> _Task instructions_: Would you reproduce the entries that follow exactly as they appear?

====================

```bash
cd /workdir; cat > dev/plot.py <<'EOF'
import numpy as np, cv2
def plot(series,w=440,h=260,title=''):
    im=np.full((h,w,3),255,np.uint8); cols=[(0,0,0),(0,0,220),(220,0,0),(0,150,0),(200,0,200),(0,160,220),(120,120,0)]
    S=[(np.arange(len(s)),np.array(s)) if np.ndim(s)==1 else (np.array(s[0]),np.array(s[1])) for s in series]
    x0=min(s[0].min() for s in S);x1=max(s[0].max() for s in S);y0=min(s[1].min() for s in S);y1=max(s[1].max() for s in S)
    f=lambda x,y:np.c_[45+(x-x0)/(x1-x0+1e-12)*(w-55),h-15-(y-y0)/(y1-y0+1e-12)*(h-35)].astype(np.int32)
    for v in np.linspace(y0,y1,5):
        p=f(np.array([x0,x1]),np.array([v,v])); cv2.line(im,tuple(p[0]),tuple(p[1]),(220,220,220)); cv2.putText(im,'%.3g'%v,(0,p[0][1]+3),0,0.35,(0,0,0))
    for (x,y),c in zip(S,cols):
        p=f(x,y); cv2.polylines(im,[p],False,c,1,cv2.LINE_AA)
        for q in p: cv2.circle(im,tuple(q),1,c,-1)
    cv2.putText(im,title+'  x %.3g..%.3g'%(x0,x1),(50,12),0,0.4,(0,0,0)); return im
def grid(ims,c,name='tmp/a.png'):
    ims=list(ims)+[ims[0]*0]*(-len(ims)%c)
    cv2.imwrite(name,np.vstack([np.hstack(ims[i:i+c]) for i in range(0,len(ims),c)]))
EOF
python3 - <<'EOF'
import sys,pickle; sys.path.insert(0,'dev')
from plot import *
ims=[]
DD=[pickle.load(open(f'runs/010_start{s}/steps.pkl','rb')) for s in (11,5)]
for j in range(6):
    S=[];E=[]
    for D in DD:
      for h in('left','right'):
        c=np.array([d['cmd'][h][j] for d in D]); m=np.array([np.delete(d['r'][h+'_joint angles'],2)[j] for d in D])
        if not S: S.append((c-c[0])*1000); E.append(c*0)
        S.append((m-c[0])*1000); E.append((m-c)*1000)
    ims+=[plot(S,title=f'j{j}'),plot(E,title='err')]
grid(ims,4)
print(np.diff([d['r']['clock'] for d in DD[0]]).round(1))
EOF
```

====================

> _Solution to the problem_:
```bash
cd /workdir; cat > dev/plot.py <<'EOF'
import numpy as np, cv2
def plot(series,w=440,h=260,title=''):
    im=np.full((h,w,3),255,np.uint8); cols=[(0,0,0),(0,0,220),(220,0,0),(0,150,0),(200,0,200),(0,160,220),(120,120,0)]
    S=[(np.arange(len(s)),np.array(s)) if np.ndim(s)==1 else (np.array(s[0]),np.array(s[1])) for s in series]
    x0=min(s[0].min() for s in S);x1=max(s[0].max() for s in S);y0=min(s[1].min() for s in S);y1=max(s[1].max() for s in S)
    f=lambda x,y:np.c_[45+(x-x0)/(x1-x0+1e-12)*(w-55),h-15-(y-y0)/(y1-y0+1e-12)*(h-35)].astype(np.int32)
    for v in np.linspace(y0,y1,5):
        p=f(np.array([x0,x1]),np.array([v,v])); cv2.line(im,tuple(p[0]),tuple(p[1]),(220,220,220)); cv2.putText(im,'%.3g'%v,(0,p[0][1]+3),0,0.35,(0,0,0))
    for (x,y),c in zip(S,cols):
        p=f(x,y); cv2.polylines(im,[p],False,c,1,cv2.LINE_AA)
        for q in p: cv2.circle(im,tuple(q),1,c,-1)
    cv2.putText(im,title+'  x %.3g..%.3g'%(x0,x1),(50,12),0,0.4,(0,0,0)); return im
def grid(ims,c,name='tmp/a.png'):
    ims=list(ims)+[ims[0]*0]*(-len(ims)%c)
    cv2.imwrite(name,np.vstack([np.hstack(ims[i:i+c]) for i in range(0,len(ims),c)]))
EOF
python3 - <<'EOF'
import sys,pickle; sys.path.insert(0,'dev')
from plot import *
ims=[]
DD=[pickle.load(open(f'runs/010_start{s}/steps.pkl','rb')) for s in (11,5)]
for j in range(6):
    S=[];E=[]
    for D in DD:
      for h in('left','right'):
        c=np.array([d['cmd'][h][j] for d in D]); m=np.array([np.delete(d['r'][h+'_joint angles'],2)[j] for d in D])
        if not S: S.append((c-c[0])*1000); E.append(c*0)
        S.append((m-c[0])*1000); E.append((m-c)*1000)
    ims+=[plot(S,title=f'j{j}'),plot(E,title='err')]
grid(ims,4)
print(np.diff([d['r']['clock'] for d in DD[0]]).round(1))
EOF
```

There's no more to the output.